So they told us, way back in J202…


Two weeks ago, it was brought back to me afresh why relying on your recorder is never a good idea. Twice in the same week, actually.

Now I can’t claim to always take good notes. Often I get too caught up in what someone says and forget to keep writing except for jotting down numbers for good quotes off the recorder. Its a fault that I continue to work on, since I realize it can land me in hot water later on.

During my second interview for my personality profile, my recorder (which I had deleted everything off of earlier that day) decided it wasn’t going to recognize that there should be open disk space. At around the half hour mark of a 1:30:00 interview, my recorder told me the memory was full, and shut off. (Later I realized its not meant to work with a Mac and had to reformat it, etc. and it was fine.) I luckily realized this after missing only about 2 minutes of the interview, but was too flustered to get good notes, and missed some great quotes I now have to paraphrase. If I had been in the zone for my notes, it wouldn’t have mattered.

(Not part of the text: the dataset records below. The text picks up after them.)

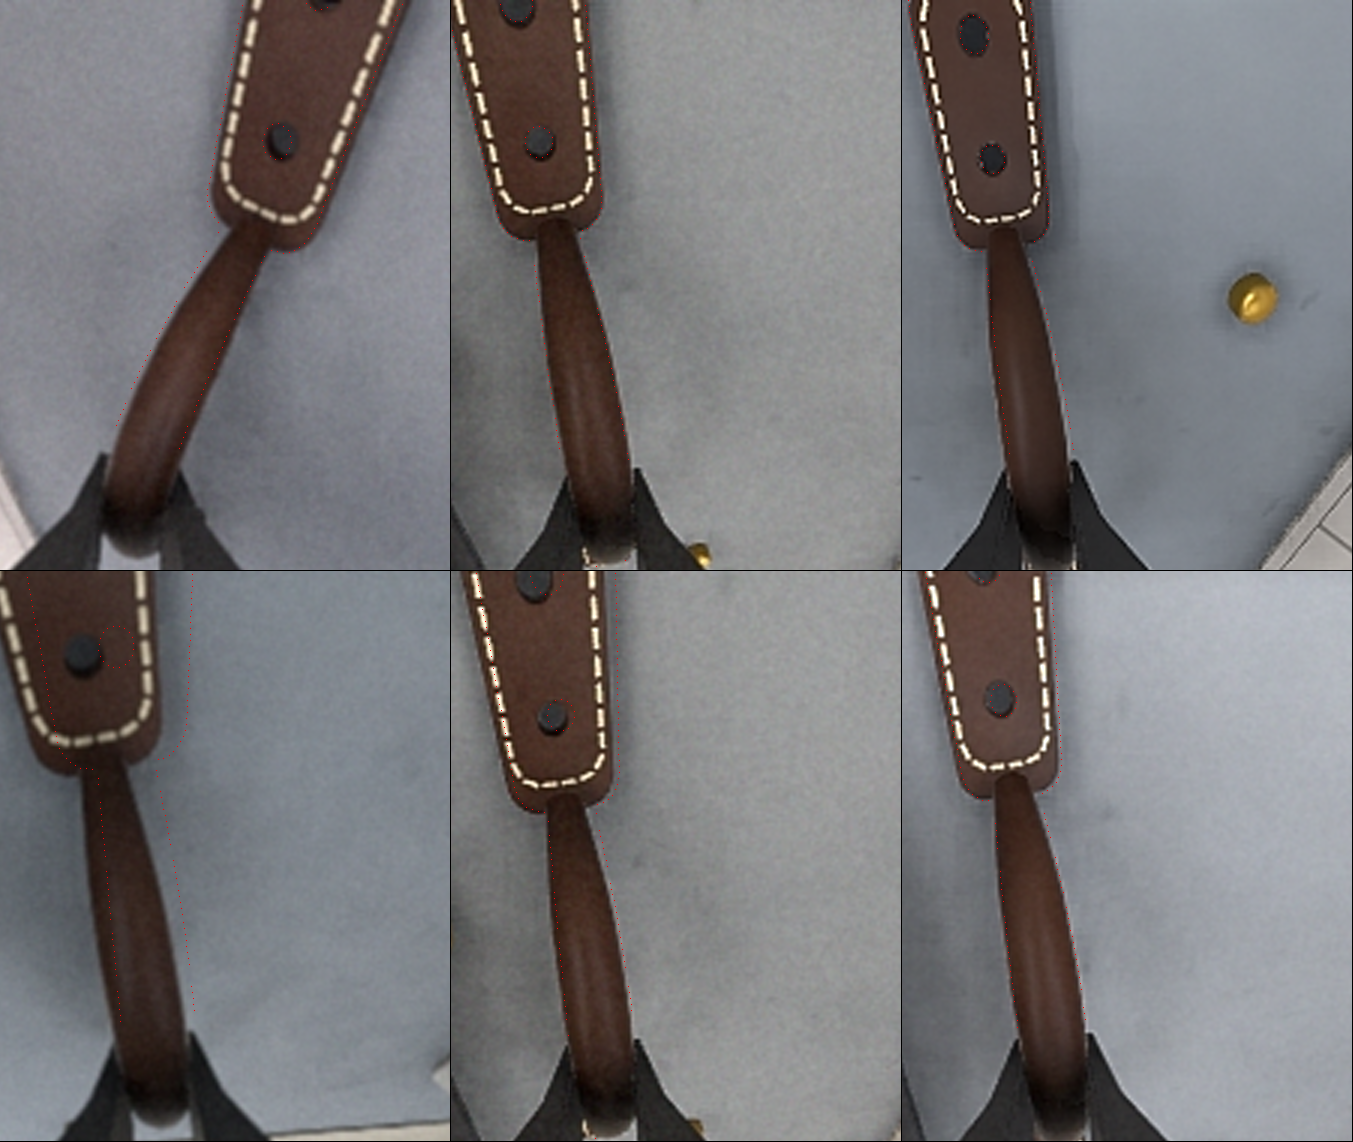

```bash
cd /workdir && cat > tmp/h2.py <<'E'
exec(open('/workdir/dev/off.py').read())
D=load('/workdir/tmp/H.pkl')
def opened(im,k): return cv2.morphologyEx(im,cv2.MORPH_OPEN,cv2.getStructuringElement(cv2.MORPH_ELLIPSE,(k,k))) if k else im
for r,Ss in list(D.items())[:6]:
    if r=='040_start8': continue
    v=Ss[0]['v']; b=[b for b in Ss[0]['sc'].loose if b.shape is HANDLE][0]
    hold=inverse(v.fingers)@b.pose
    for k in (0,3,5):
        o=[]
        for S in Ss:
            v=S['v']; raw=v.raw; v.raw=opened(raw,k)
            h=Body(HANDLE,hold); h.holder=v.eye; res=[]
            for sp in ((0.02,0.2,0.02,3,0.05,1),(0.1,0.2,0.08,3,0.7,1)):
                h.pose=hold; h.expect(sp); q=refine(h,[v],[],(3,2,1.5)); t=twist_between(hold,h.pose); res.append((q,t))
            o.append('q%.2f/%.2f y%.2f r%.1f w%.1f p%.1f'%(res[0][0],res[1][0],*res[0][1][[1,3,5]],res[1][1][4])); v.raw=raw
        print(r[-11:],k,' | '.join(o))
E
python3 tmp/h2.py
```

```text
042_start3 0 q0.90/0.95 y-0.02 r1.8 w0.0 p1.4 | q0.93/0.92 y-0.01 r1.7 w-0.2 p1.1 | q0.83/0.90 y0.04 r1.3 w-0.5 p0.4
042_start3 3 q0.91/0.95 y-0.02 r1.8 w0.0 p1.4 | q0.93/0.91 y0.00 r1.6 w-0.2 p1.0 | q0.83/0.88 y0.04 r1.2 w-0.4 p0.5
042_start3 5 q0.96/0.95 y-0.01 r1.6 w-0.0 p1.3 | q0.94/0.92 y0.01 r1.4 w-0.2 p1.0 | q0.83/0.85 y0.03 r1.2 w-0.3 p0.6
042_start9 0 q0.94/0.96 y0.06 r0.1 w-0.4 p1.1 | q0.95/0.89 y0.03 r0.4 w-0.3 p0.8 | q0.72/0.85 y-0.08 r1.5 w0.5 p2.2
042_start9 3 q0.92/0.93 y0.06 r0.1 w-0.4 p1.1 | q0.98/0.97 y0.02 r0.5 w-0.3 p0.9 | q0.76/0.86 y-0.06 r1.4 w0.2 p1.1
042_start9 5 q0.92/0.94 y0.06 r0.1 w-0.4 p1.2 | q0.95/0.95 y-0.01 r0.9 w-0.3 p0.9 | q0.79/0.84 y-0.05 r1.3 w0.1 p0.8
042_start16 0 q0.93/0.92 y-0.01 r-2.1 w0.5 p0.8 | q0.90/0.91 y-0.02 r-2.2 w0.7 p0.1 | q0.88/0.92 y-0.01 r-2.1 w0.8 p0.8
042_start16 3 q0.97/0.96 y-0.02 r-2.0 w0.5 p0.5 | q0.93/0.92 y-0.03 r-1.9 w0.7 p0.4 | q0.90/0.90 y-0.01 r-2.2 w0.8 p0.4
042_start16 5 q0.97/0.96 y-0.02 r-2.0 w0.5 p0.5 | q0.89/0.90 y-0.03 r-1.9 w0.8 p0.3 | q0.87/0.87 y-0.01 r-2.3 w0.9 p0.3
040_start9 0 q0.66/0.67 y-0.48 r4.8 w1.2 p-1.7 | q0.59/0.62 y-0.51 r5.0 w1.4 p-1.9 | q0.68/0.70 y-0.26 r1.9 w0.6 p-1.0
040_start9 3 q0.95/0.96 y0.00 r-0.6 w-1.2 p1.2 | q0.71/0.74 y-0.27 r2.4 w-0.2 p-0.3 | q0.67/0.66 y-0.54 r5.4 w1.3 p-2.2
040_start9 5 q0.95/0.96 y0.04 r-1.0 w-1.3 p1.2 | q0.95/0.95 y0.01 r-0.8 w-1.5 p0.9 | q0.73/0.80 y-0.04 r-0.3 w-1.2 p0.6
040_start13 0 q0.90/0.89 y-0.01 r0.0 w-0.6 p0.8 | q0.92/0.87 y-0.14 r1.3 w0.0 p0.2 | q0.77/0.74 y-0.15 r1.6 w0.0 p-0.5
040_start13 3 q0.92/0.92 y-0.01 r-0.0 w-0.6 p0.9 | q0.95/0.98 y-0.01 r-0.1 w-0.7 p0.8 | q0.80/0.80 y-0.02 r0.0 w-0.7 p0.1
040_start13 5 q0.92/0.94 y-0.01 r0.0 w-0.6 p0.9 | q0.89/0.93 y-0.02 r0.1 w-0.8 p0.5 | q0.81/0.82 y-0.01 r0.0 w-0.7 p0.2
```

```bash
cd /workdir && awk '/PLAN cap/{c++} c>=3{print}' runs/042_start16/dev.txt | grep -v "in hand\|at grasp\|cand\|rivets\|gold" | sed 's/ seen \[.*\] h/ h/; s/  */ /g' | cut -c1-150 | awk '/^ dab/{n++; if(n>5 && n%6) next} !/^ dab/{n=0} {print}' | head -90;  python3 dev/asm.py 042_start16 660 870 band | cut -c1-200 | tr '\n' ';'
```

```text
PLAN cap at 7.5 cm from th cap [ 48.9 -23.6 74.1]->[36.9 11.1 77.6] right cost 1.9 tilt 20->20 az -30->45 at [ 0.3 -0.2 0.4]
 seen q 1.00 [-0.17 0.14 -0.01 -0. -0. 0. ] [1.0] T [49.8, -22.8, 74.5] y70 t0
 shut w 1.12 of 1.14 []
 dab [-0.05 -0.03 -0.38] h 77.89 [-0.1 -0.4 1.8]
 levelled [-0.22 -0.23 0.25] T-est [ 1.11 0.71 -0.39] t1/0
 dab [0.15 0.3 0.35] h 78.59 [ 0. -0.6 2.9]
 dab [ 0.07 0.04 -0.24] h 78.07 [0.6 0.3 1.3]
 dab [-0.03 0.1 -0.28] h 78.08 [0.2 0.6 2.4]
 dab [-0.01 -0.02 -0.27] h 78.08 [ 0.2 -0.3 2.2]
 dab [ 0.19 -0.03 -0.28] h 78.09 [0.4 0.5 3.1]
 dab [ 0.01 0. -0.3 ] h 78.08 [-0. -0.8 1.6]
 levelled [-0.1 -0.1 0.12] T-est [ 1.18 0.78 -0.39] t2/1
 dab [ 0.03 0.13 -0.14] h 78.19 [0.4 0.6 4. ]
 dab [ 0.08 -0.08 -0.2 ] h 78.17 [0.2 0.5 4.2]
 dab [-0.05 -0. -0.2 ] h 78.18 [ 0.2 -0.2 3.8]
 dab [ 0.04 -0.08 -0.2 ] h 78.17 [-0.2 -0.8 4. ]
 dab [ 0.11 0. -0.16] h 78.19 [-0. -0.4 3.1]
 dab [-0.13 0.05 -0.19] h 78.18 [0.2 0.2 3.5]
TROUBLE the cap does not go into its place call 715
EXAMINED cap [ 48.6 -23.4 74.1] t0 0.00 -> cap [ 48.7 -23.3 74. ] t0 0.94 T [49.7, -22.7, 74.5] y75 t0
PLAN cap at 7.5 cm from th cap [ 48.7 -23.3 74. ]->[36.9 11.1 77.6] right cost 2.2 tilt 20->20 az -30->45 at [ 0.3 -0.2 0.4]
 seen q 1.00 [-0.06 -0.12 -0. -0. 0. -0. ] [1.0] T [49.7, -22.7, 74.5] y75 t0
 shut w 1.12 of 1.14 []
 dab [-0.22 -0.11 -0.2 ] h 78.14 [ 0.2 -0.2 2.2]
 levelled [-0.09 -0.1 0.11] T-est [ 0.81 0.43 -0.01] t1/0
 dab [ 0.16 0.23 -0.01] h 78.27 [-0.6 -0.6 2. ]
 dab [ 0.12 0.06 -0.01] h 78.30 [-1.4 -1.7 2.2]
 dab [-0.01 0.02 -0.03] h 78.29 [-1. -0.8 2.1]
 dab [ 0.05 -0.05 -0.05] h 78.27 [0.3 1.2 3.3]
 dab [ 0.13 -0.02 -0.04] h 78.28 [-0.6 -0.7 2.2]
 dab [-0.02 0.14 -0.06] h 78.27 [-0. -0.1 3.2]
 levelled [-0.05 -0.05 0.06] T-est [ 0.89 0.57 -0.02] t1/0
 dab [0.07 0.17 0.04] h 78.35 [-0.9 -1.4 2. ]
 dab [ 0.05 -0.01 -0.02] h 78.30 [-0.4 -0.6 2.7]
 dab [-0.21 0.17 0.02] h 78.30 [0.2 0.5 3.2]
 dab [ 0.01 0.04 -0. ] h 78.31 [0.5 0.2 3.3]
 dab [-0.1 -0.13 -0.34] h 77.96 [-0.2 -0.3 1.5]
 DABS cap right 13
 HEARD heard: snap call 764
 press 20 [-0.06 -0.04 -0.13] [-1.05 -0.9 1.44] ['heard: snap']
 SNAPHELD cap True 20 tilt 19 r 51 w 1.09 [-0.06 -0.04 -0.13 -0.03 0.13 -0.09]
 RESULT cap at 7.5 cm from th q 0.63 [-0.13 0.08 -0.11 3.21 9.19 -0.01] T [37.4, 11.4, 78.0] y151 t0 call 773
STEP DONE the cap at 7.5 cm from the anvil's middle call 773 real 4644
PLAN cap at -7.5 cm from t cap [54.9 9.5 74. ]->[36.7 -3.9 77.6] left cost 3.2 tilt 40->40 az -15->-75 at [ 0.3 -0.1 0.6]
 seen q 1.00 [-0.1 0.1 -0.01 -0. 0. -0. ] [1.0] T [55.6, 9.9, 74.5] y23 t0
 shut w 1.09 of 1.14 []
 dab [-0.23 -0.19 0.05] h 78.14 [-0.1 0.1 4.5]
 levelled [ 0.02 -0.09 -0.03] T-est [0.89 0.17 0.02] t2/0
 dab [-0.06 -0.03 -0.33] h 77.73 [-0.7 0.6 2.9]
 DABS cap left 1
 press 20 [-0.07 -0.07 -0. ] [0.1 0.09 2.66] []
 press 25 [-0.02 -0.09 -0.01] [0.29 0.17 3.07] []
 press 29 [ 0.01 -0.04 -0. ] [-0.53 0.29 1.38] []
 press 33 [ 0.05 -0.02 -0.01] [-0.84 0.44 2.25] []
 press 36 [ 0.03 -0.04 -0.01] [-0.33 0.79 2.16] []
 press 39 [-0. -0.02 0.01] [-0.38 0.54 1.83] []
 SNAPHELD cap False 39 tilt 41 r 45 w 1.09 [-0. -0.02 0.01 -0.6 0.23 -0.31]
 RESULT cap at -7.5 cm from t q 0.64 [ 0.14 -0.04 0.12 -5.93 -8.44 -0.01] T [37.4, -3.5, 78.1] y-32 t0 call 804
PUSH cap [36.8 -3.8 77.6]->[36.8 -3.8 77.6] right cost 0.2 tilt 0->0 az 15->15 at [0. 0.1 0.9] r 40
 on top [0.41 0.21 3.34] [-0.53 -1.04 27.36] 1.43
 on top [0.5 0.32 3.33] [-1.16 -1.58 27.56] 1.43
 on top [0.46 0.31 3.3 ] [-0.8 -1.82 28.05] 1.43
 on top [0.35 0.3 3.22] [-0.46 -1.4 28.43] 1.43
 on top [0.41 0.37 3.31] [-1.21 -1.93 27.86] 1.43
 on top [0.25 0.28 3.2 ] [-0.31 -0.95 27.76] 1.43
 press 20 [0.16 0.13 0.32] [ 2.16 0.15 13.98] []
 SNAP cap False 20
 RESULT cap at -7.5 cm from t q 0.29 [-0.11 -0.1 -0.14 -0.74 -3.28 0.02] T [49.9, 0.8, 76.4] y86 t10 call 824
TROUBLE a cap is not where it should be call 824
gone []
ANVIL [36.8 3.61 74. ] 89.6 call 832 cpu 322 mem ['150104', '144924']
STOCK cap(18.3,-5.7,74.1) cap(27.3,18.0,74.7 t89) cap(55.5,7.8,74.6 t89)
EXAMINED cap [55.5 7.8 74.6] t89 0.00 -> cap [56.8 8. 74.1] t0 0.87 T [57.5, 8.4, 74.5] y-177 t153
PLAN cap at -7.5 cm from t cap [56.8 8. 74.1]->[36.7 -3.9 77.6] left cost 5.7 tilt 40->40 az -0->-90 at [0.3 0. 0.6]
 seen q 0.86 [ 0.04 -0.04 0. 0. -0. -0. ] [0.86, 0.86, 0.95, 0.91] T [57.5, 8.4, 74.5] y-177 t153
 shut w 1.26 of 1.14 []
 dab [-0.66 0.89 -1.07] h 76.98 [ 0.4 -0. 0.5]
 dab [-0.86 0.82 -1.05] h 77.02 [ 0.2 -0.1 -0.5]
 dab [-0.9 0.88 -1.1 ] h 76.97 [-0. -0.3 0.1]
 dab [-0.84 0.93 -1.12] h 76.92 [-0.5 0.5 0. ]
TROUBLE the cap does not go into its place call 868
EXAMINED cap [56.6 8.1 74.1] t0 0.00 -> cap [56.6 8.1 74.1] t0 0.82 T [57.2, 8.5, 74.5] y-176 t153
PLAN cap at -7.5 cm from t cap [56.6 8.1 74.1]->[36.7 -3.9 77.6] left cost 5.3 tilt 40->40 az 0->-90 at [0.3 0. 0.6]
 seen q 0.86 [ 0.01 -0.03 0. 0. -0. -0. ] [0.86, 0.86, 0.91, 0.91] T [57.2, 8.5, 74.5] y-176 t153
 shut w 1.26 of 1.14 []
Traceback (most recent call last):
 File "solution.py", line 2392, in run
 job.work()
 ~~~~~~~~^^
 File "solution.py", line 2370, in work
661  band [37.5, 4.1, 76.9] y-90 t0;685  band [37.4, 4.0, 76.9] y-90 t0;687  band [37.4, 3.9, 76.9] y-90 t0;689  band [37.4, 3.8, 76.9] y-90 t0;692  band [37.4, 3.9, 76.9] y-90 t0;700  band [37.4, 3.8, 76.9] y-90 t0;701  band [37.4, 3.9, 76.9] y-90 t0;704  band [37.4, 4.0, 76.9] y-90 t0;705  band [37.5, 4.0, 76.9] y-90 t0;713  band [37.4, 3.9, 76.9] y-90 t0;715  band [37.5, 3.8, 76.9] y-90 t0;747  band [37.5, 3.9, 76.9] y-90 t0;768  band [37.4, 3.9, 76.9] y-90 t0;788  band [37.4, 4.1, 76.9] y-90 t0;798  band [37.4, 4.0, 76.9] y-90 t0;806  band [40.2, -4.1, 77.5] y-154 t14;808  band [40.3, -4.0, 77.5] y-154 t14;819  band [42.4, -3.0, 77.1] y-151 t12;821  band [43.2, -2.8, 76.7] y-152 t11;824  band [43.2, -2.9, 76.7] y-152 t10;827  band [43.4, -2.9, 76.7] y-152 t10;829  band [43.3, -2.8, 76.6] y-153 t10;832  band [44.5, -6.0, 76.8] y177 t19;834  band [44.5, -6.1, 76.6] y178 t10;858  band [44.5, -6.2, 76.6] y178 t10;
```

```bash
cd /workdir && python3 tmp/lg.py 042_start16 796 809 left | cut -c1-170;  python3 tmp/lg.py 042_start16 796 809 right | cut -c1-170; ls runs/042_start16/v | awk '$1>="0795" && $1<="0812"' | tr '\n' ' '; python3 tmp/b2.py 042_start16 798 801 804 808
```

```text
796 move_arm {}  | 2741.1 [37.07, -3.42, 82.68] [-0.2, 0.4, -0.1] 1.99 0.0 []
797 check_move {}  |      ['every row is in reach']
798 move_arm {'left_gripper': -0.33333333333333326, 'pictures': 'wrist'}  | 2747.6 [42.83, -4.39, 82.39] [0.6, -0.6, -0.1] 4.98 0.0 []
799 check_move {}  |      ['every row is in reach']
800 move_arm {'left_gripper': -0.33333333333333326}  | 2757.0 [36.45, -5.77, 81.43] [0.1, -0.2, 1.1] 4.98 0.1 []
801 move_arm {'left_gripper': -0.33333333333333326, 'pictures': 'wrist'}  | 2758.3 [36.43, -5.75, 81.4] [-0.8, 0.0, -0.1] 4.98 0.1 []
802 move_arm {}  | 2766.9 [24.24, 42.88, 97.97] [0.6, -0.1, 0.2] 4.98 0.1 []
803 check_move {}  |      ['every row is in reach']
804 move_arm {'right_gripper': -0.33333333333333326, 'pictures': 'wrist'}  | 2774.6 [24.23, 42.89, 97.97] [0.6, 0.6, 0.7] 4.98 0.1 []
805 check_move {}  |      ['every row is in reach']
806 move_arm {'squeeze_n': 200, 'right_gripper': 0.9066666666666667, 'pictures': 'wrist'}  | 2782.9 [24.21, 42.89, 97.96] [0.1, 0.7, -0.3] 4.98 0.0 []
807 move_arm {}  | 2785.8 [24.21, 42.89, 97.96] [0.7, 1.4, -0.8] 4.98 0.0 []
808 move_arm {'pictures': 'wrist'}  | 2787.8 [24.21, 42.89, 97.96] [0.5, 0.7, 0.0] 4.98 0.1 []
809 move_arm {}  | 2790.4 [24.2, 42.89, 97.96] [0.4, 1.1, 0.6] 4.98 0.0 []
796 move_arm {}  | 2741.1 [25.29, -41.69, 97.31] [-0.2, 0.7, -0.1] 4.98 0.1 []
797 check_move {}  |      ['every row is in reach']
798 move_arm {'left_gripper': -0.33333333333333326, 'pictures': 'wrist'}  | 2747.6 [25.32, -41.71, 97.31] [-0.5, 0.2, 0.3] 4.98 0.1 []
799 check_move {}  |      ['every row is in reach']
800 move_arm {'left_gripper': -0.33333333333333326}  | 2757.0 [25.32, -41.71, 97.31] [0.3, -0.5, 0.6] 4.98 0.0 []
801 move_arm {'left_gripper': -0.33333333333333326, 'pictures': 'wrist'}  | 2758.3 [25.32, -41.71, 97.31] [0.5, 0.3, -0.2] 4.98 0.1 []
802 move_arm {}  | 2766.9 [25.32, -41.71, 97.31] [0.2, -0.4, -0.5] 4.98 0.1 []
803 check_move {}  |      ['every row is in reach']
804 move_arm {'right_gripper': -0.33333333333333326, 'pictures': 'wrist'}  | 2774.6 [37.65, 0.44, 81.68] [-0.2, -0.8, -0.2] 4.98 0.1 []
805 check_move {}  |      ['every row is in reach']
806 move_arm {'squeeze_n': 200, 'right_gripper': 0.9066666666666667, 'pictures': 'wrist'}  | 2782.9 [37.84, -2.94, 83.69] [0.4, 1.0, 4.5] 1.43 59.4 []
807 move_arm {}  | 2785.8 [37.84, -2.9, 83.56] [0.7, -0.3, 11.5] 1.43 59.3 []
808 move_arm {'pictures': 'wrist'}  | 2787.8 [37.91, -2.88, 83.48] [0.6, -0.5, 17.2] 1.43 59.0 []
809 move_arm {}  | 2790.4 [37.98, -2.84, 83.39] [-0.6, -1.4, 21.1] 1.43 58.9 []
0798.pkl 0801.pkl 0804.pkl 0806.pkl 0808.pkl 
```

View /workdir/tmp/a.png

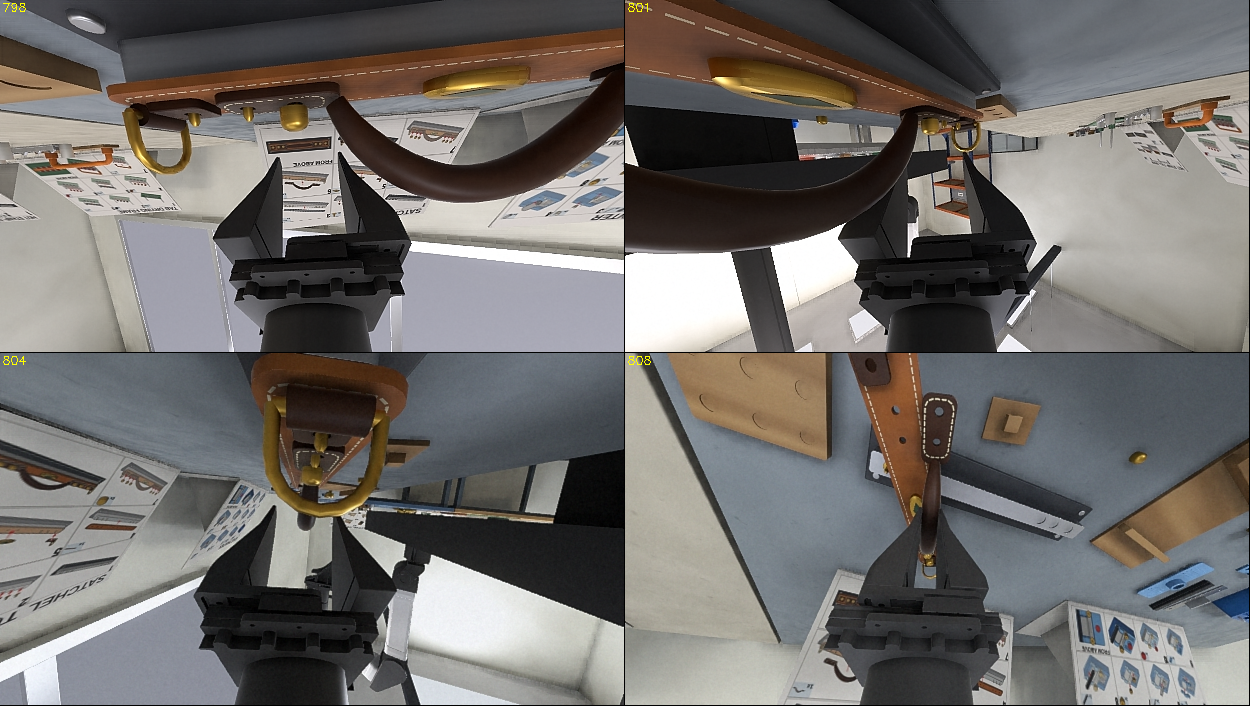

Two days after that, I get into my internship and my phone immediately starts ringing as soon as I dropped my bag. I answer the unknown number to find it’s a guy from the VA Benefits office returning my call from two weeks ago. He immediately tells me that this is about the only shot I’m going to get to talk to him. I’m not prepared for this in any way, haven’t worked on the individual aspect of 401 for at least a week. I don’t even remember who he is. But I got my notebook out and started jotting down what he said, and got a wonderful interview.

Lesson: Notes are important. Recorders are not.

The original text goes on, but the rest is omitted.